INTERLINGUAL BORROWING AND INTERNAL SHIFT OF MEANING

When the vocabulary of one language is less developed than another with which it is in contact, one finds the migration of words from the richer language to the less evolved one. In the field discussed in this book the greatest interlingual source of borrowing has been the classical languages, Greek and Latin. However, English has borrowed extensively from French; now French is returning the compliment. In the technique known as calque, a native word or words is reinterpreted in the light of a meaning common in the donor language, e.g. armario. A classic example of double borrowing is French gai becoming English gay becoming French gay.

Most borrowings in Western languages are from other Western languages. Today, though, the homolexicon may be undergoing an influx from Japanese, thanks to the popularity of manga and anime.

Semantic shift (change of meaning) is particularly important in the field covered by this book. Such recycling of words has partly to do with economy. It is easier to adapt an existing word, equipping it with a new meaning, than to coin a new term. Recycling also has the advantage of concealment. When first introduced, a recycled term may be used freely without outsiders catching on. For most people water sports are surfing, waterskiing and the like. For some gay men, however, the term refers to urolagnia, erotic play involving urine.
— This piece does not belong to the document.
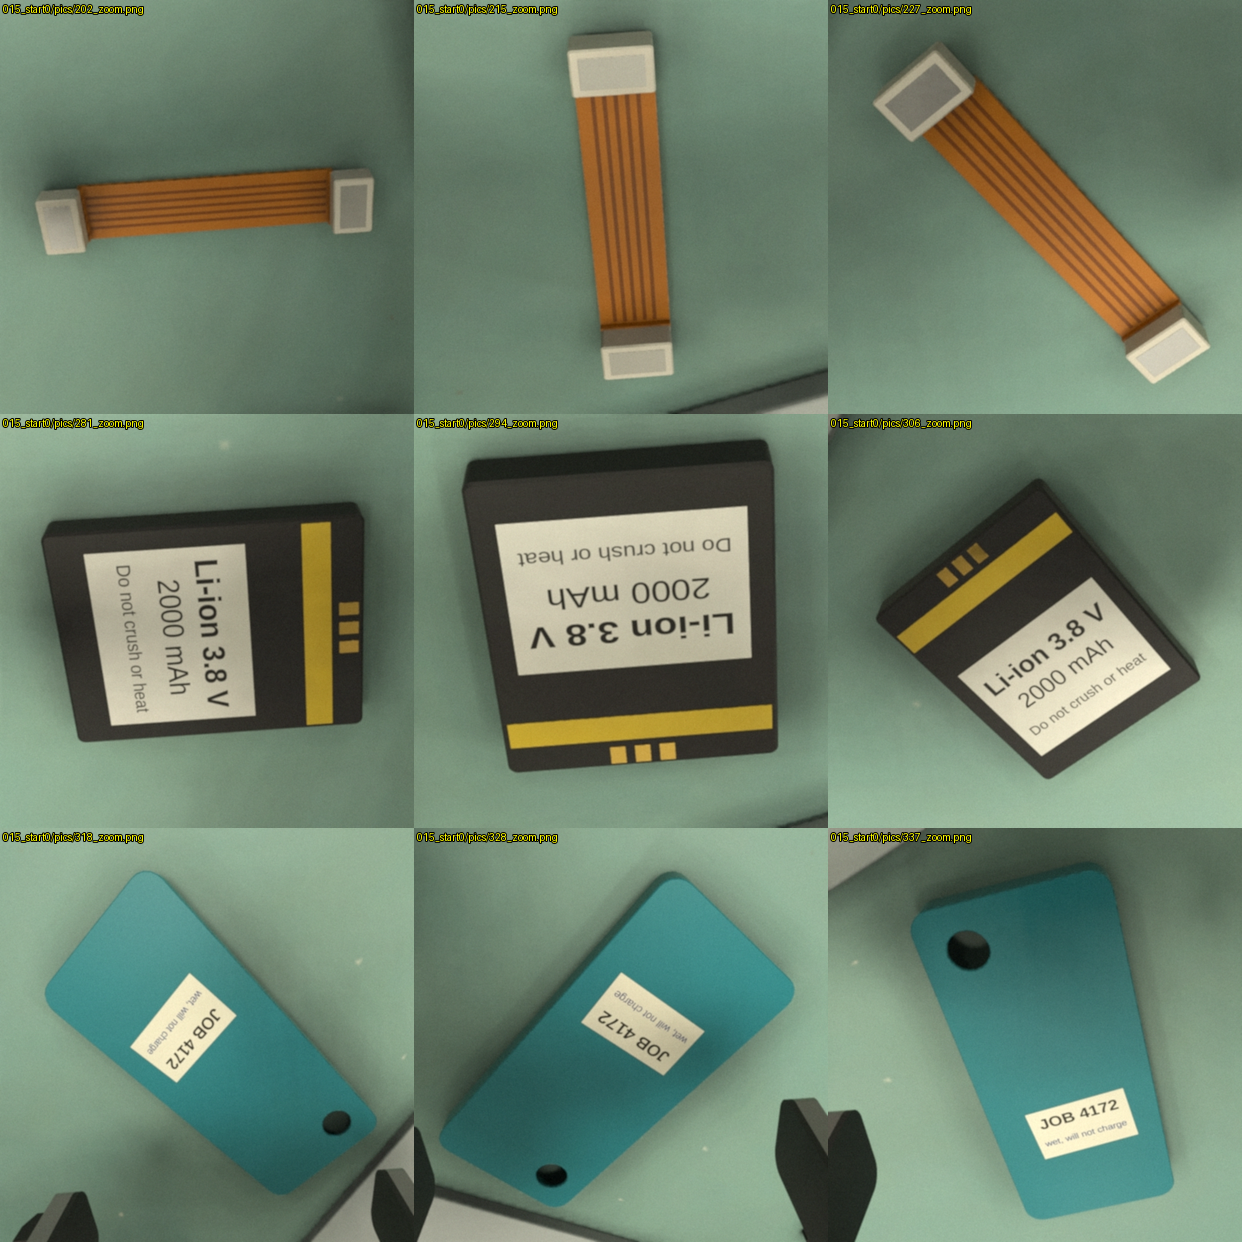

There may be a certain mischievous delight in flaunting the expression in front of “rubes” who haven’t a clue as to what is really being discussed.

Slang and argot tend to be economical, making use of the device of polysemy, the assignment of multiple meanings to a single word. Adding a new meaning to an existing word is easier than inventing something out of whole cloth, or importing it from abroad. Foreign imports are, of course characteristic of the intelligentsia, whose members often travel and wish to advertise their cosmopolitanism.